The development of technologies generating large amounts of gene expression data called for the use of mathematical methods capable of grouping the genes based on the similarity of their expression patterns. Such methods include a correlation analysis [
54,
55], which is a potent tool to identify coregulated genes or groups of genes associated with particular experimental or environmental conditions [
56].
To date, the role of the
Nrgn gene in dopaminergic signaling remains unclear, however, there is indirect evidence for its involvement [
57]. Additionally, in favor of this hypothesis are the findings that neurogranin is enriched at dendritic spines [
27] whereas D2R is localized to the VTA dendrites [
58], which suggests their spatial colocalization.
According to our results,
Nrgn is involved in the network of 31 coregulated genes, encoding proteins associated with the nervous system development, including 24 genes encoding proteins associated with the generation of neurons. Several of them (Otx2, En1) are known as regulators of terminal differentiation, survival and the maintenance of midbrain dopaminergic neurons [
59]. We believe that other coregulated genes included in the network may also be essential for studying their role in VTA dopaminergic neuron maturation under the influence of social stress.

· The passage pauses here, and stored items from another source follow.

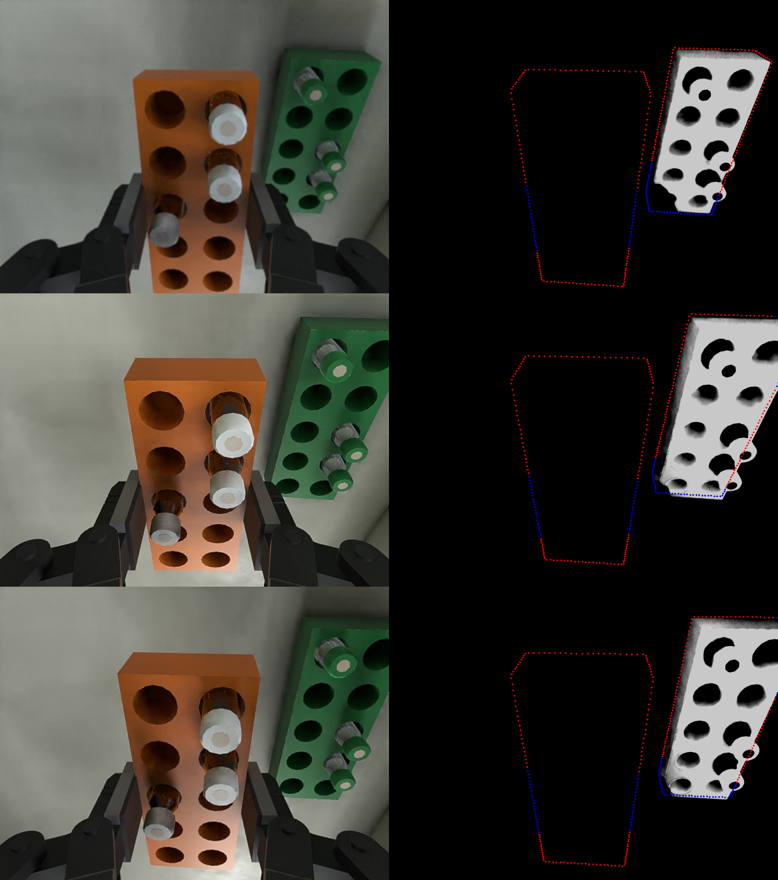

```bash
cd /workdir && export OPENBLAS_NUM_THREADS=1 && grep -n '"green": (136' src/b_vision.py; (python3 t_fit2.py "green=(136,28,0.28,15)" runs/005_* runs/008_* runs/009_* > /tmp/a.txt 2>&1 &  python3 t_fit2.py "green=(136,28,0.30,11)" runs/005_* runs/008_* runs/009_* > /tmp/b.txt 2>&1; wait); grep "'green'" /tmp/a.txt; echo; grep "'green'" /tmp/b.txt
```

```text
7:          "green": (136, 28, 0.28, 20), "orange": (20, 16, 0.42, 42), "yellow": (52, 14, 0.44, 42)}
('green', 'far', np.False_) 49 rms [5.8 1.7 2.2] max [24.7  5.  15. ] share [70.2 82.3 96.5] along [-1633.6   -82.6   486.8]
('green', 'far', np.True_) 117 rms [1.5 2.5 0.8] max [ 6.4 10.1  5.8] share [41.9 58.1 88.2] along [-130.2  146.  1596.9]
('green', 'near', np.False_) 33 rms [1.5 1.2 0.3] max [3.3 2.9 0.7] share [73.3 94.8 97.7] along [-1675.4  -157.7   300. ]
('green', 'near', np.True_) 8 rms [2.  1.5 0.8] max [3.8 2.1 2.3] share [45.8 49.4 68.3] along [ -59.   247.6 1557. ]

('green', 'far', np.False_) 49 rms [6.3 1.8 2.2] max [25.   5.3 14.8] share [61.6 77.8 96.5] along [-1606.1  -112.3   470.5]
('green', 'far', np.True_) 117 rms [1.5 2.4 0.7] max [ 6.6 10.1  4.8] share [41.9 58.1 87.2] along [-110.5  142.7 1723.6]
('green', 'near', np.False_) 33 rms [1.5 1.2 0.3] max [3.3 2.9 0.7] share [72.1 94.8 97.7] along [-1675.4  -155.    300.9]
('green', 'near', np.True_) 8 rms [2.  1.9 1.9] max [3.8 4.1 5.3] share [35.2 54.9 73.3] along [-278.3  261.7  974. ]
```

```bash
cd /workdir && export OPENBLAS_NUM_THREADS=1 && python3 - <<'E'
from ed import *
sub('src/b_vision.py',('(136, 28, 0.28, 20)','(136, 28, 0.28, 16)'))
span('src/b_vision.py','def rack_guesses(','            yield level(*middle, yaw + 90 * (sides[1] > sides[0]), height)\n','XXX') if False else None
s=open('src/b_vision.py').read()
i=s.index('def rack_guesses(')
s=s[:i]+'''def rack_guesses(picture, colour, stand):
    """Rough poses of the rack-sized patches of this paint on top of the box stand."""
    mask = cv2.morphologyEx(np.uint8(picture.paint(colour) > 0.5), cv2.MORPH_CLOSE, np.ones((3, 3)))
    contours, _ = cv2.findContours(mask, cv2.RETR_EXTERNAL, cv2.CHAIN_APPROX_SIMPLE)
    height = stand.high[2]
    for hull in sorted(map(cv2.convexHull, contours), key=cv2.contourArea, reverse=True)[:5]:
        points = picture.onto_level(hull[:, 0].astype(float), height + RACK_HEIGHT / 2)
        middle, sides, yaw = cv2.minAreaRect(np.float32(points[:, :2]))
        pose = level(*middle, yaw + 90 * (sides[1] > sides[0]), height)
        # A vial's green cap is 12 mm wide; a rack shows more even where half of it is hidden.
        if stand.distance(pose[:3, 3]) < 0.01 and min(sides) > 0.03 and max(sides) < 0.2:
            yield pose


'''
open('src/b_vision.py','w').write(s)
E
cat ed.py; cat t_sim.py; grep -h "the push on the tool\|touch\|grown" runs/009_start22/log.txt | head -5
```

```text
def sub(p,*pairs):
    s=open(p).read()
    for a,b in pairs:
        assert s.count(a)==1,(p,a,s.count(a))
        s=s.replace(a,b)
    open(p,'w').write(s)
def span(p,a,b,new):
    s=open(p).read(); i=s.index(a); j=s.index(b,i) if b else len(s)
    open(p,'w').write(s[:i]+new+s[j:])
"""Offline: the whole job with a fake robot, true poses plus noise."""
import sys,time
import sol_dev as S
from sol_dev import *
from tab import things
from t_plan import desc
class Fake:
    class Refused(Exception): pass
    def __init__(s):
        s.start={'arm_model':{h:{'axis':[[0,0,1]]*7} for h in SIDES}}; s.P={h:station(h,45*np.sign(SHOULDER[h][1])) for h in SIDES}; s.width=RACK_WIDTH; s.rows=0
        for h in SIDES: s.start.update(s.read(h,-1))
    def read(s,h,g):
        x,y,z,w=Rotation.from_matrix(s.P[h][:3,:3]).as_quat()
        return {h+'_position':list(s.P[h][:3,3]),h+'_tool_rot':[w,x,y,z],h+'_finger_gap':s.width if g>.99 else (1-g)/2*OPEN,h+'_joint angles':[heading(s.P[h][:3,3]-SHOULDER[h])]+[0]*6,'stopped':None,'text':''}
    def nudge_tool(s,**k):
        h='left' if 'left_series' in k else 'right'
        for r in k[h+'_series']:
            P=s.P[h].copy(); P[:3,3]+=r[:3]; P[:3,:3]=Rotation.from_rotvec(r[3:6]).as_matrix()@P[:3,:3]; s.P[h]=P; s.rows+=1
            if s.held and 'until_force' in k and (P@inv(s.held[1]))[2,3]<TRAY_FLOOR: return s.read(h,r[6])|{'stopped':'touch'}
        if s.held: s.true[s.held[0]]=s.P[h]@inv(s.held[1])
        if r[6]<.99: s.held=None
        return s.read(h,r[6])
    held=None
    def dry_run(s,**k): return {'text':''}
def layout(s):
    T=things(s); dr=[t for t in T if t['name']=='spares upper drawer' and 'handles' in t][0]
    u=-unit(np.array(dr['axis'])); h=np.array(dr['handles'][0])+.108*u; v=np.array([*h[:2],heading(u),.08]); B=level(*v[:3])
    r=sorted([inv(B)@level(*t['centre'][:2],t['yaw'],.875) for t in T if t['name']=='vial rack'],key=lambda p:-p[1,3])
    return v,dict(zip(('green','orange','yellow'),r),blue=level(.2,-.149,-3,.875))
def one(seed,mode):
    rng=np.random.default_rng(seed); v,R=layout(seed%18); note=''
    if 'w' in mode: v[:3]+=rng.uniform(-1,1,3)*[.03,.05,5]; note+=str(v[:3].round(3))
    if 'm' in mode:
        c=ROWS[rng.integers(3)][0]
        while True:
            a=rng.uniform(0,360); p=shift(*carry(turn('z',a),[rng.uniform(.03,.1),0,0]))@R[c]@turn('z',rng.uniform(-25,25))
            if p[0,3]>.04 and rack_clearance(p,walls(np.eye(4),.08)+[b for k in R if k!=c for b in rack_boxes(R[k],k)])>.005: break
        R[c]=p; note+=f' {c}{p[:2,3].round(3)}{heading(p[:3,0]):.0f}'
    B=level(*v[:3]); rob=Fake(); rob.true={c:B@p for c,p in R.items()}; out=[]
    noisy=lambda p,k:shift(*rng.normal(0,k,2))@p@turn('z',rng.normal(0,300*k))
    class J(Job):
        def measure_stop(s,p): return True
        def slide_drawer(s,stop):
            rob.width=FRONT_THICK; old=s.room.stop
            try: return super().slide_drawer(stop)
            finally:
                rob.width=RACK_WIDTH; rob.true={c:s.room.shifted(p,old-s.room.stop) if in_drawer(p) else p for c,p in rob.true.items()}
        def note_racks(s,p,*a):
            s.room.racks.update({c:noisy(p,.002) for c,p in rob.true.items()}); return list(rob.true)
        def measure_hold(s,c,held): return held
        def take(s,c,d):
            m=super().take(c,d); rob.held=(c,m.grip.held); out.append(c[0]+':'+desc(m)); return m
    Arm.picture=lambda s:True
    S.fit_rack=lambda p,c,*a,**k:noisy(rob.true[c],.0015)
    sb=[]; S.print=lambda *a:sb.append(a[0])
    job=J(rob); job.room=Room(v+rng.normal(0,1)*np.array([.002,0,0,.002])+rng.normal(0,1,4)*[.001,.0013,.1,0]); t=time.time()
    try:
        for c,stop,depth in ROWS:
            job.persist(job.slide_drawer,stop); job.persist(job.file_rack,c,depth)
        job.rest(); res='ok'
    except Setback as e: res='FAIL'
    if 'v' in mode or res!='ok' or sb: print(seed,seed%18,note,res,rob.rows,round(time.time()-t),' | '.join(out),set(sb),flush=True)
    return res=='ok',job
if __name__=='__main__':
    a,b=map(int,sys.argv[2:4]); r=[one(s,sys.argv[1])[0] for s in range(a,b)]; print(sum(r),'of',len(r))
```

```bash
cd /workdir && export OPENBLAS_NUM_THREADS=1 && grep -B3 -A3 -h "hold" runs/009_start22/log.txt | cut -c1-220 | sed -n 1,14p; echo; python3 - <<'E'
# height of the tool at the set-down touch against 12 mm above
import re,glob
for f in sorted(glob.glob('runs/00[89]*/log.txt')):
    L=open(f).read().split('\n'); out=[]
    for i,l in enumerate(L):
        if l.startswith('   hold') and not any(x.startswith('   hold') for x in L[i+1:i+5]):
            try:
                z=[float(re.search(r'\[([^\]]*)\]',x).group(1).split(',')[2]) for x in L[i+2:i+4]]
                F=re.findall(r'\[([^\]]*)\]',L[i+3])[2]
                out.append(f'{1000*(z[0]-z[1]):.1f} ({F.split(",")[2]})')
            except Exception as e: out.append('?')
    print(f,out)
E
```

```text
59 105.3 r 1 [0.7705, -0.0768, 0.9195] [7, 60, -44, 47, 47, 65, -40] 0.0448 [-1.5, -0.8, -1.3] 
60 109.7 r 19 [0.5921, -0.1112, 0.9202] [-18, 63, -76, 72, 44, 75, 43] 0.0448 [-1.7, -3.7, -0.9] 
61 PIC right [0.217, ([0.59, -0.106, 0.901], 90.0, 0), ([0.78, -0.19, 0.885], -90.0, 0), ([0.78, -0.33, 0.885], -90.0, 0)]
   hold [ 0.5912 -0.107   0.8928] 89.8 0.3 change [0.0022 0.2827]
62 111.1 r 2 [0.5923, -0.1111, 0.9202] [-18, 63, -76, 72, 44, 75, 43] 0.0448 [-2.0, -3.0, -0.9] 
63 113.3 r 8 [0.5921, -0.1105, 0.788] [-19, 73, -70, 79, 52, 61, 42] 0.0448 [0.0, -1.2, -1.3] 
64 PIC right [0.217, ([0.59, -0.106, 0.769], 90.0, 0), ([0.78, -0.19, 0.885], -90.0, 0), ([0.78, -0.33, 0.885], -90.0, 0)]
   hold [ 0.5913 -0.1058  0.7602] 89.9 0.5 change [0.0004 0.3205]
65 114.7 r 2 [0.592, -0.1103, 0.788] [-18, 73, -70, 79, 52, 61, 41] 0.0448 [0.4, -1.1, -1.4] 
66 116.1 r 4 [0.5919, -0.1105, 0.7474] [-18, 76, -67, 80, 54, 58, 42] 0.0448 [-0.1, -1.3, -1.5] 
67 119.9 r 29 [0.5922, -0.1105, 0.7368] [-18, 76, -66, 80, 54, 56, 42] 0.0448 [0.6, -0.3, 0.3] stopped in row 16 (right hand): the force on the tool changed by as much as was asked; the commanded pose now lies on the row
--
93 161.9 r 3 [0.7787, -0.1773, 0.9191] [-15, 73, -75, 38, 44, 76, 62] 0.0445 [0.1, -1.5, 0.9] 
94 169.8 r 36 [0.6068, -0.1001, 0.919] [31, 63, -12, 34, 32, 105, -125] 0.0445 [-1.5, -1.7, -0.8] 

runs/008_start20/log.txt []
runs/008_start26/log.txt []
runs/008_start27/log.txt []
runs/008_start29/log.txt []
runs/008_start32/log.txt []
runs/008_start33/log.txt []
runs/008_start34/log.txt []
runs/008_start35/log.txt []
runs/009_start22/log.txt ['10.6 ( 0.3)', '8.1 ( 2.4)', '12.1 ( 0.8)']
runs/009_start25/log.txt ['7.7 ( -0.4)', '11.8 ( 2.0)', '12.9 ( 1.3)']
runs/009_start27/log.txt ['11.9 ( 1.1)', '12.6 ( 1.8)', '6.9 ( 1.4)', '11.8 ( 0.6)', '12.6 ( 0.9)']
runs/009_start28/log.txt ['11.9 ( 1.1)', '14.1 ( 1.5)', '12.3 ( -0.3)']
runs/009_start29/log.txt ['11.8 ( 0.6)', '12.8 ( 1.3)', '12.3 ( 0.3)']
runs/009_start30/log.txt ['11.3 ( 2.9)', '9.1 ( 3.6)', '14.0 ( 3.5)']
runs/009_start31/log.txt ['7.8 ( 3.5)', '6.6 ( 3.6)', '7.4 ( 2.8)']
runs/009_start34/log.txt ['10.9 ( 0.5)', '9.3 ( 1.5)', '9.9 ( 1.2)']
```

Of course, many genes with VTA expression levels significantly changed in one of experimental groups and not changed in the other group could be directly or indirectly related to the formation of behavioral characteristics in winners and defeated mice. However, we believe that the genes that change the level of transcription in opposite directions in winners and defeated mice deserve special research attention. As noted earlier, the Nrgn, Ercc2, Otx2, and Six3 genes that change their transcription levels in opposite directions in winners and defeated mice and make the maximum contribution to intergroup differences can be considered as key genes in the formation of alternative phenotypes associated with behavioral patterns in winning and defeated animals.